From injury hell to being shoehorned in at right-back in Trent Alexander-Arnold’s absence to staring centre-back alongside Virgil van Dijk, it’s been quite the ride for Joe Gomez.
It takes a hell of a lot of mental strength to overcome a cruciate ligament injury. Sitting on the sidelines for such a long period of time, watching countless opportunities pass you by has a huge phycological impact on even the best players. Add to that an Achilles injury just months after and you really do have to tip your hat off to the lad.
The 21-year-old was hardly used in the 2017/18 season, picking up an untimely ankle injury in March before undergoing surgery at the end of the campaign. The latest setback in an injury-plagued career that’s seen him out for a total of 444 days, Gomez would miss England’s World Cup and another phycological fight to regain his fitness and fight for a first-team spot in Klopp’s side.
Few could’ve envisaged the magnitude of his turnaround, though. Utilised sparingly at centre-back since his move from Charlton Athletic, Dejan Lovren’s excursions in Russia paved the way for Gomez to move into his favoured position – an opportunity he’s grasped with both hands with many hoping he retains his spot once the Croatian returns from injury.
There’s little reason to suggest that won’t be the case given he’s yet to put a foot wrong in the opening four games. The guidance of Van Dijk alongside the reassuring presence of Brazilian No.1 Alisson has served as a huge positive for the Englishman, with a clear improvement in positioning and overall reading of the game a promising indicator for the future of Liverpool’s back-four.
None of this is to say that Van Dijk has been carrying the 21-year-old. Indeed, he has grown into his own, with positional worries and the ability to grasp the flight of the ball now a world away.
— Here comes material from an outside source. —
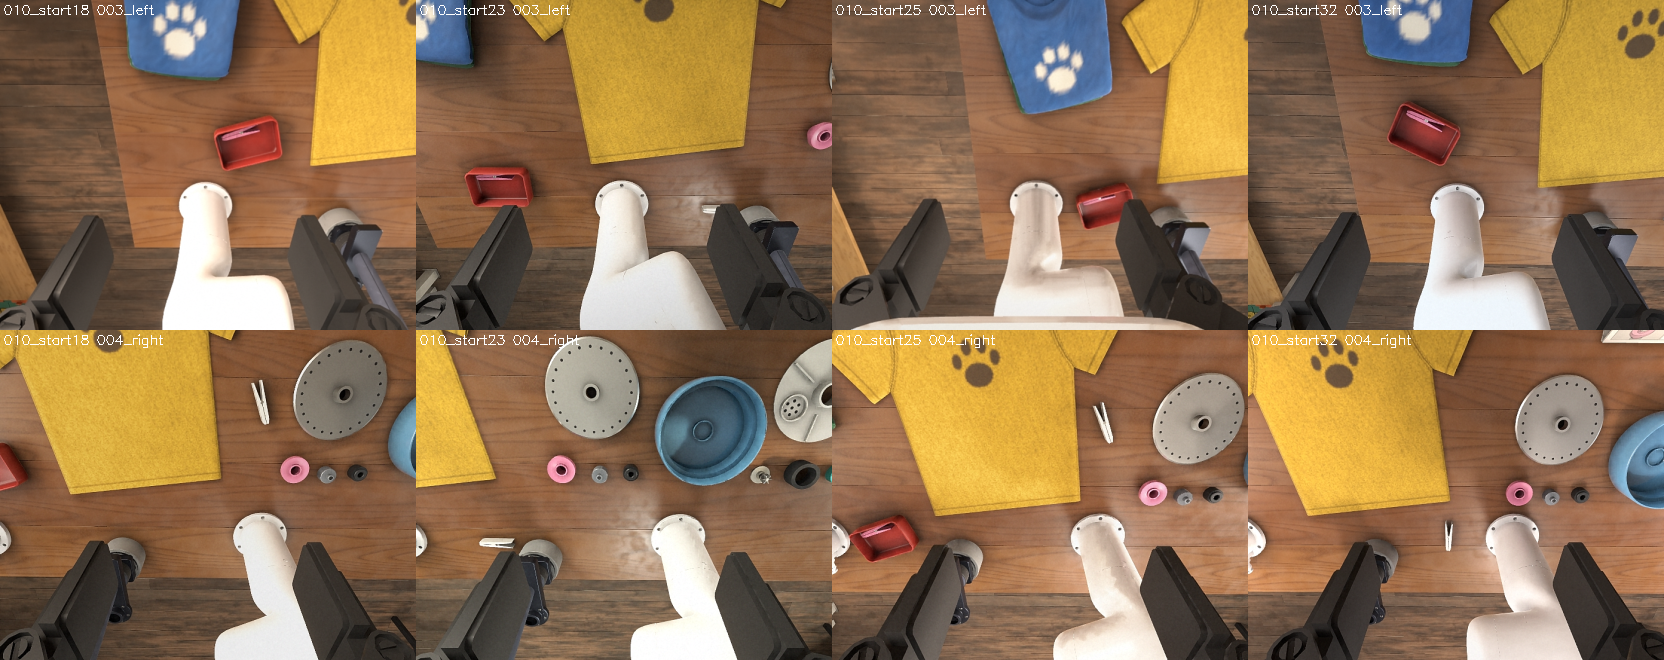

What’s more, being utilised at full-back appears to have helped him, forcing him out of his comfort zone and learning how to adapt and tweak his game to certain situations. Likewise, the increasing demands of full-backs in an attacking sense will have given Gomez confidence to play out from the back, building and transitioning from front to back as the manager’s philosophy requires.
Liverpool’s 2-1 win against Leicester was indicative of just that, with his performance parallel to, if not better than, Virgil van Dijk. Where Van Dijk made errors, leaving gaps in defence that enabled the home team to carve open chances, Gomez was equal to everything thrown at him. A sensational last-ditch challenge on James Maddison was crucial in ensuring the points and preventing Liverpool from letting a dominant first-half performance slip in the last fifteen minutes. Had you watched this game with no prior knowledge of the duo, you’d think he was the better, more experienced defender of the two, snapping into tackles and cutting out the danger at every opportunity.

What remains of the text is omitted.